The psychedelic substance psilocybin causes transient changes in the sleep-wake architecture of laboratory mice, according to new preliminary research published in Translational Psychiatry. The results provide new details on how the drug affects sleep-related brain activity.
“There is evidence that, given the right circumstances, psychedelics such as psilocybin can rapidly relieve the core symptoms of various psychiatric disorders, such as depression, even in severe cases that are resistant to current treatments,” said study author Vladyslav V. Vyazovskiy. Professor of Sleep Physiology at the University of Oxford. “But the neurophysiological mechanisms underlying the beneficial effects of psychedelics are unknown.”

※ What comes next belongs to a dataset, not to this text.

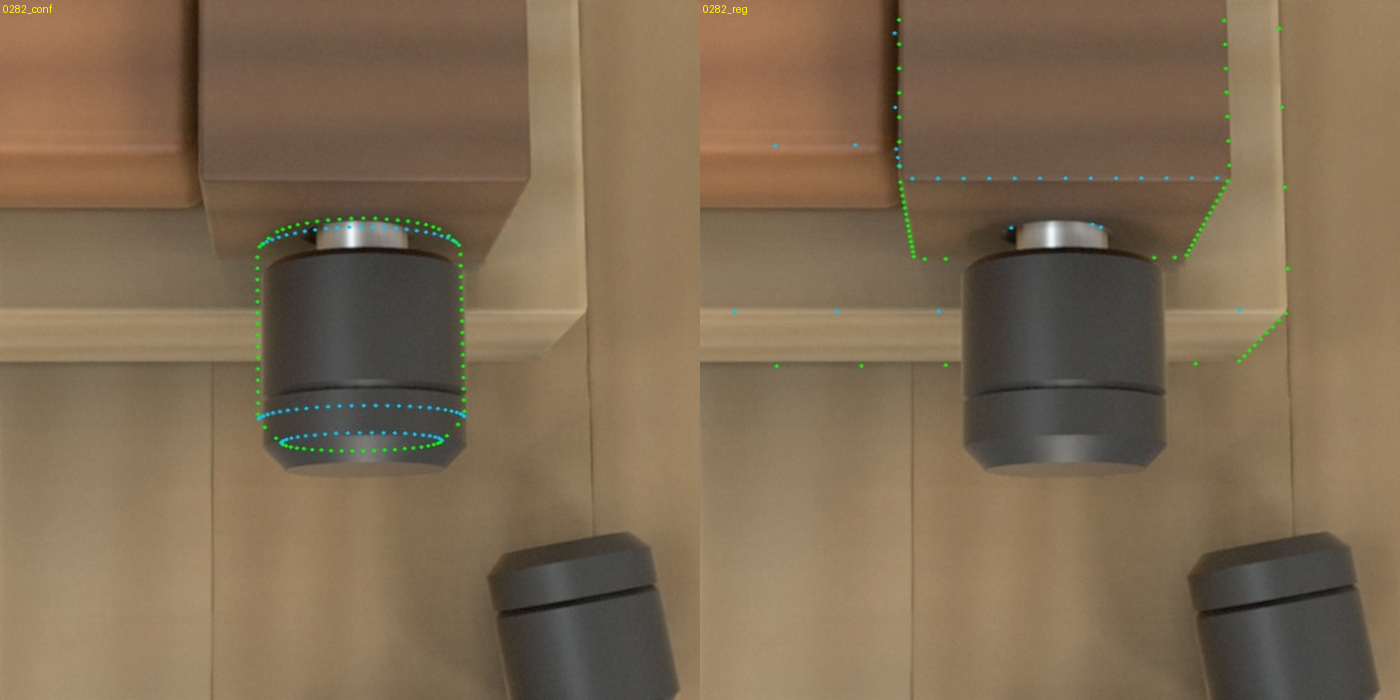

Vyazovskiy and his colleagues were interested in investigating the possible effects of psilocybin on sleep because “insomnia contributes to both the onset and persistence of many mental illnesses,” he explained. Animal models can help better understand the mechanisms underlying psilocybin’s effects on sleep.
“The possible interaction between sleep regulation and the effects of psychedelic compounds has received very little attention, although there are common mechanisms in the underlying biology, such as B. serotonin signaling and synaptic plasticity,” said Vyazovskiy. “Sleep is rarely, if ever, considered a potentially important factor influencing response to psychedelics, which is surprising given that sleep is often disrupted in mood disorders.”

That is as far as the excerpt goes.